1 Maret, pukul 20.00
Malam itu untuk ketiga kalinya, terjadi hujan debu yang
berkilauan di Kota San Cielo. Debu yang berkilauan yang jumlahnya tak terkira
turun perlahan-lahan, menciptakan sebuah pemandangan yang indah sekaligus aneh—bagaikan
dunia lain. Archibald sedang mengamati hujan itu dari sebuah kamar hotel. Ia
melihat pemandangan itu dengan seulas senyum di bibirnya.
Archibald kemudian mengambil remote dan menyalakan televisi. Yang ia lihat pertama kali adalah
berita yang mengabarkan tentang fenomena hujan debu berkilau itu. Dikabarkan
bahwa serentak dengan mulainya hujan debu berkilau, banyak orang-orang yang
pingsan tanpa penyebab yang jelas. Lelaki itu lagi-lagi tersenyum.
Kemudian terdengar ketukan pintu, “Permisi, Tuan Archibald.”
“Masuklah.”
C.C memasuki ruangan. Ia menatap ke jendela, kemudian
beralih ke Archibald.
“Dengan ini, kita akan menarik perhatian orang-orang dari
pemerintahan. Anda tidak masalah dengan ini?”
Archibald menjawab, “Menurut pemberitahuan wanita itu,
beberapa orang agen sudah dikirim kemari.
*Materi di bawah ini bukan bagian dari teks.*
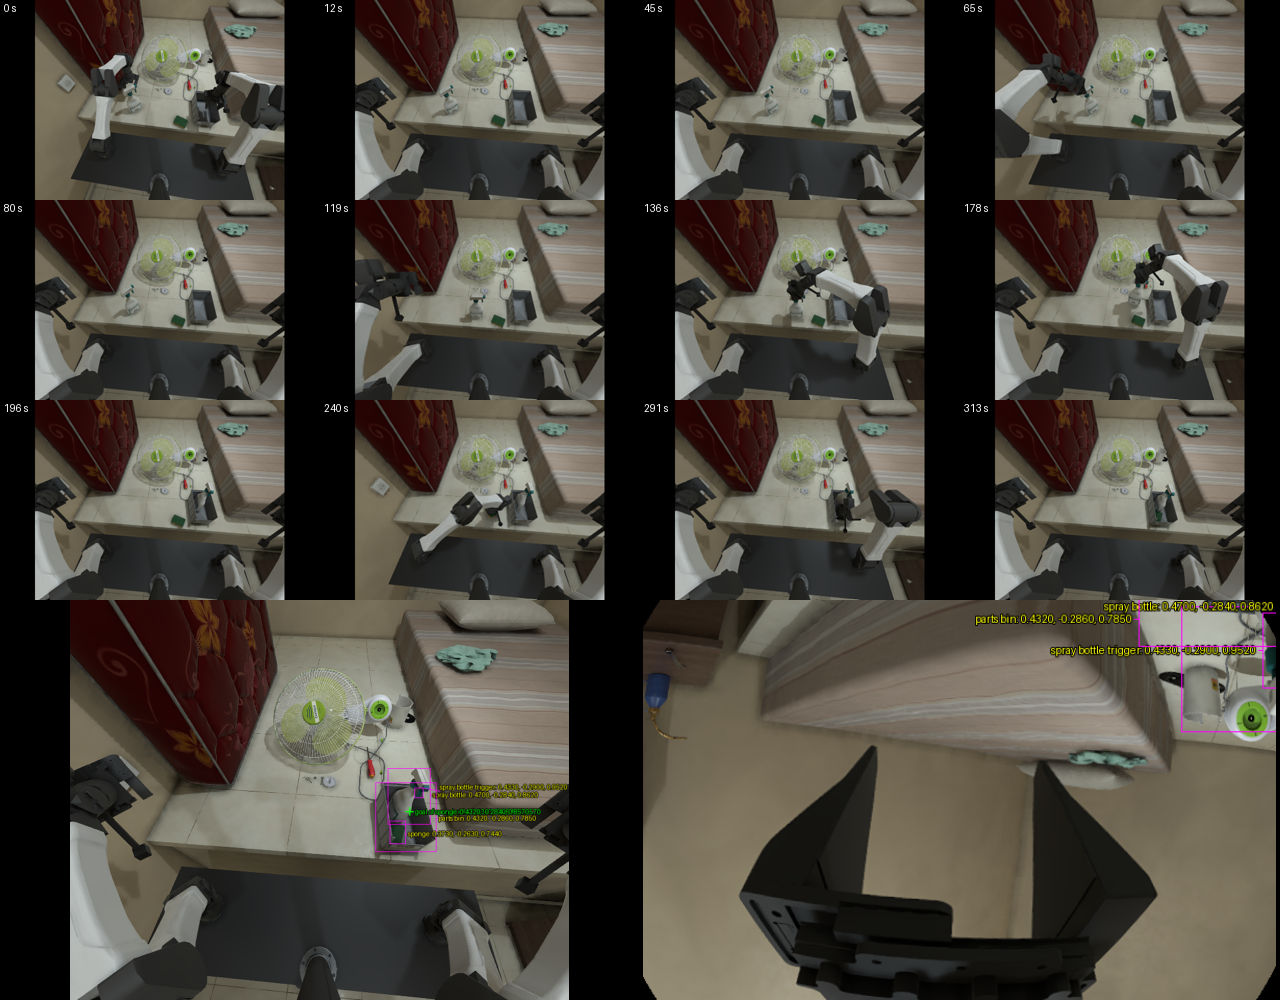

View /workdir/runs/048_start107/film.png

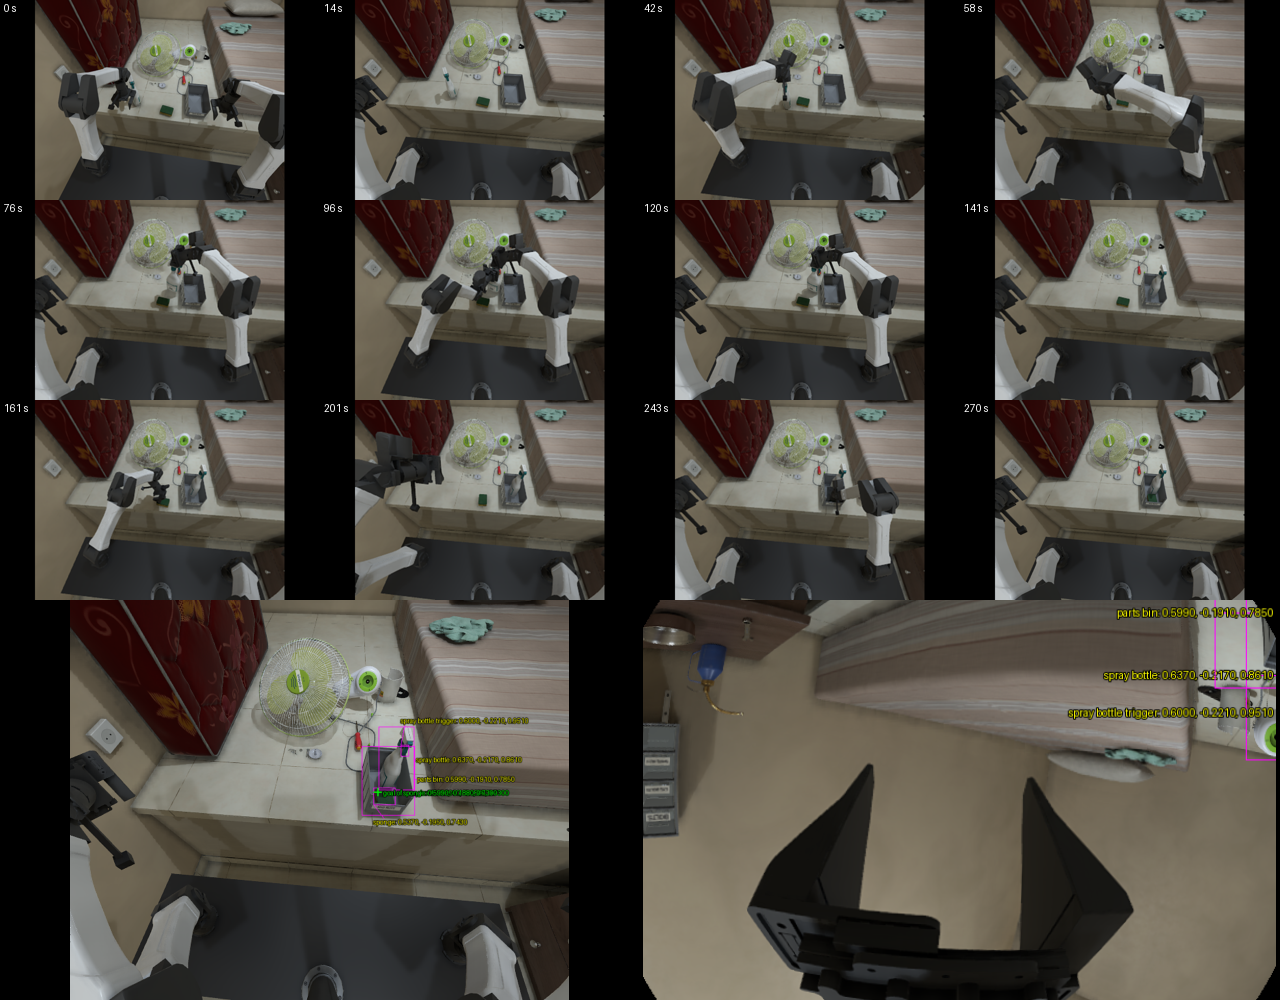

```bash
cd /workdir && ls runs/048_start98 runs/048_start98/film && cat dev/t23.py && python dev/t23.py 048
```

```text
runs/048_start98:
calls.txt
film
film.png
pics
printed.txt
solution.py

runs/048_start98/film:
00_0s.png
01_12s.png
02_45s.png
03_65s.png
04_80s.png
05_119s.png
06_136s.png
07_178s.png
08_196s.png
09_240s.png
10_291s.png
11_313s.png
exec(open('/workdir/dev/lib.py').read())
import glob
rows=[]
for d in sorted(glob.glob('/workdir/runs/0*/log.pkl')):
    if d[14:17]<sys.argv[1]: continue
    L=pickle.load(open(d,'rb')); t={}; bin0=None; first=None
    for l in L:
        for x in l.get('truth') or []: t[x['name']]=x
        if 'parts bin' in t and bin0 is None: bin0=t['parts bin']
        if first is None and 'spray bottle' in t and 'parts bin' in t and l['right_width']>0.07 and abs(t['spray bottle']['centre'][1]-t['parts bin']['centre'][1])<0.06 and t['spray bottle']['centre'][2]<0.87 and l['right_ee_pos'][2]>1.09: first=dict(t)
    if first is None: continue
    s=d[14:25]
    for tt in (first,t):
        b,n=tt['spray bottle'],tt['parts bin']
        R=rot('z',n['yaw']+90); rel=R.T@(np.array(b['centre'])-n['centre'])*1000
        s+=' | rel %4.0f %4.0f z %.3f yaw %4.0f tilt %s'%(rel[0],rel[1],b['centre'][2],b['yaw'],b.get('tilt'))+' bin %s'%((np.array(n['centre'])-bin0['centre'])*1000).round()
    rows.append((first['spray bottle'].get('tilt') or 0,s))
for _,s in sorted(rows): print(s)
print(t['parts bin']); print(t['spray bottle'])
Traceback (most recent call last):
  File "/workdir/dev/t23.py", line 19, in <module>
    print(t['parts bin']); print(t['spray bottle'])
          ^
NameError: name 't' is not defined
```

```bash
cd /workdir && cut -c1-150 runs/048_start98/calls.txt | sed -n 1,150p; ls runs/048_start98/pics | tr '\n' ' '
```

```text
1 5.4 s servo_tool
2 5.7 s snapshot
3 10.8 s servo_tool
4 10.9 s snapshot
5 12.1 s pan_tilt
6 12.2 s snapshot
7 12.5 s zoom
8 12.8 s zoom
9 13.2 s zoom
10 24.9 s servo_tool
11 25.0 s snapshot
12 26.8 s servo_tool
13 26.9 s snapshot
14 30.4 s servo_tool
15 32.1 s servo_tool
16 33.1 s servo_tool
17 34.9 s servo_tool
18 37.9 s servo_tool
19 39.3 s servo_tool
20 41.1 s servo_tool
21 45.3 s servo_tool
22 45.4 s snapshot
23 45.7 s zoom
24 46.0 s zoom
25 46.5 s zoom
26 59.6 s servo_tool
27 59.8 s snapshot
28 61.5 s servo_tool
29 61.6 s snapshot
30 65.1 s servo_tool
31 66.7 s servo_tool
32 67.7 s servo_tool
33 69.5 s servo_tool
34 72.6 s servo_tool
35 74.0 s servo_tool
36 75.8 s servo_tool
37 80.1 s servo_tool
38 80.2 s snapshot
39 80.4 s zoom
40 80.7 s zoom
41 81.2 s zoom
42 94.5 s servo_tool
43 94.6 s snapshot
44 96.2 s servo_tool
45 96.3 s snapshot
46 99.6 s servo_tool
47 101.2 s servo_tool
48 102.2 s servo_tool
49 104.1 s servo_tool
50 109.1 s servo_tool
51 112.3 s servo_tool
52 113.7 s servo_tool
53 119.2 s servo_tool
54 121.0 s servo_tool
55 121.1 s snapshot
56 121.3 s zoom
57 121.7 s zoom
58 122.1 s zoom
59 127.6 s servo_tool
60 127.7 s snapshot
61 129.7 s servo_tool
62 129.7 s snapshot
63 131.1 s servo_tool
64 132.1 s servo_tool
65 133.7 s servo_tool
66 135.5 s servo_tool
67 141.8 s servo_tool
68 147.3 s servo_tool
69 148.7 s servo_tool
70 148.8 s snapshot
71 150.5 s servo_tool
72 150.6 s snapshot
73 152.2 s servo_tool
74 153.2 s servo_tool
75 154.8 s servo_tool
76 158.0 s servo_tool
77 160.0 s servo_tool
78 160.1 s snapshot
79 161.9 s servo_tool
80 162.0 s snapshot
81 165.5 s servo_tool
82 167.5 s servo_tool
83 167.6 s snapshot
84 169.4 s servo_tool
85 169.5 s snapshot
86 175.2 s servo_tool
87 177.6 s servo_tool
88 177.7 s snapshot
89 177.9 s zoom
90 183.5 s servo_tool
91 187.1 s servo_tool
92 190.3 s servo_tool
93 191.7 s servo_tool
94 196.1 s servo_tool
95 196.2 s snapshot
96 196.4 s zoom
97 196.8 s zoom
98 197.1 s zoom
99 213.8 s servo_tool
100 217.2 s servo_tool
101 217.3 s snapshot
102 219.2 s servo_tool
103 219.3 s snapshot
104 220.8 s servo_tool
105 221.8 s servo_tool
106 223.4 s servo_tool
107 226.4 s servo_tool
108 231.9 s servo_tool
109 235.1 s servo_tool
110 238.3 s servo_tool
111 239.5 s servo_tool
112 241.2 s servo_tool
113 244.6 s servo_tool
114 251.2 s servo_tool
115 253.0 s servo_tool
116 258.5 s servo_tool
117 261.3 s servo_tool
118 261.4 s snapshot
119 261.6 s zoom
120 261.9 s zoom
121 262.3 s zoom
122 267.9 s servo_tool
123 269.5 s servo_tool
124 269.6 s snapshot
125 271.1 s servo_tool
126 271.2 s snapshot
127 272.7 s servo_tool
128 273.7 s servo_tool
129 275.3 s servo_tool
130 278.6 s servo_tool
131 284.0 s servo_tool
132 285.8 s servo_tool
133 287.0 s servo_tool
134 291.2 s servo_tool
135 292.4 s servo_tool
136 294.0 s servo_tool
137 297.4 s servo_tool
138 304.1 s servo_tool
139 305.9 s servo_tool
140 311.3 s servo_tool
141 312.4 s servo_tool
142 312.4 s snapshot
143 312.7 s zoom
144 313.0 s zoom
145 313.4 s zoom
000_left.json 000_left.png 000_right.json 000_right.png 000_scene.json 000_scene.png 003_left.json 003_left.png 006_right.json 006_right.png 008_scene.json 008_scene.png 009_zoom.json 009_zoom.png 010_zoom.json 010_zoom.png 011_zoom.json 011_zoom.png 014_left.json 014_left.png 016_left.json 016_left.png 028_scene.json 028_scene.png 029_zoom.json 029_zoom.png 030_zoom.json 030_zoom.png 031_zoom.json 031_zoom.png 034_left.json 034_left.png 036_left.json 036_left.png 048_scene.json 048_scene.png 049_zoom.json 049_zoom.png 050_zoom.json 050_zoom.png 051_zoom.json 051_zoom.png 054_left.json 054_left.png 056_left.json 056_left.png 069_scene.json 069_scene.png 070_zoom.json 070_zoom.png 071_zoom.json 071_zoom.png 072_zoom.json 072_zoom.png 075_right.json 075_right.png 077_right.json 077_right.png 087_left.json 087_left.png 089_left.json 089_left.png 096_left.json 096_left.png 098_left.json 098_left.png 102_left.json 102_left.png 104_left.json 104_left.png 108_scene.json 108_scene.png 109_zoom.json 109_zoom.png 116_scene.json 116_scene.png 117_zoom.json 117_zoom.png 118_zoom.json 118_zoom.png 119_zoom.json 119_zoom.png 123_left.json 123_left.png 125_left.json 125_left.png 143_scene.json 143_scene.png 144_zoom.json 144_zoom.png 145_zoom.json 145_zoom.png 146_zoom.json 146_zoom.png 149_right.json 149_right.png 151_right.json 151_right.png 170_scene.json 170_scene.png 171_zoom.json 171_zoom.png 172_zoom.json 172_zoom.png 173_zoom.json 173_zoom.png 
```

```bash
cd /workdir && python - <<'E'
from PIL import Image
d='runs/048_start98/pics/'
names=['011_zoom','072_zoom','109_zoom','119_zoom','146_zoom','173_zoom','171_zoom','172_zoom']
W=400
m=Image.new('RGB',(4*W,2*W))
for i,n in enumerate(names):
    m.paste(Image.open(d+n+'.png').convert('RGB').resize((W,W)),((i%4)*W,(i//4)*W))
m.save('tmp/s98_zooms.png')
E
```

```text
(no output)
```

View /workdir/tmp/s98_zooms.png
Namun itu tidak jadi soal. Mereka
akan terbunuh sebelum menyadari apa yang terjadi di sini.”
“Anda benar-benar optimis…” C.C terdengar sedikit kesal.
Kemudian keadaan menjadi hening, sebelum wanita itu mulai
berbicara lagi.
“Bagaimana menurut anda?”
“Apanya?”
“Tentang apa yang kita lakukan ini. Menurutmu, apa kita akan
benar-benar menghasilkan sesuatu dari ini?”
Archibald kemudian tertawa perlahan, “Kau pesimis sekali.
Asal kau tahu saja, ini adalah sebuah awal dari revolusi. Sebuah awal dari
zaman yang baru.”
“Revolusi… Ya?”
Lelaki itu kemudian menatap ke arah jendela, ke arah langit
malam yang berkilau. Bunyi sirene dari kejauhan terdengar samar.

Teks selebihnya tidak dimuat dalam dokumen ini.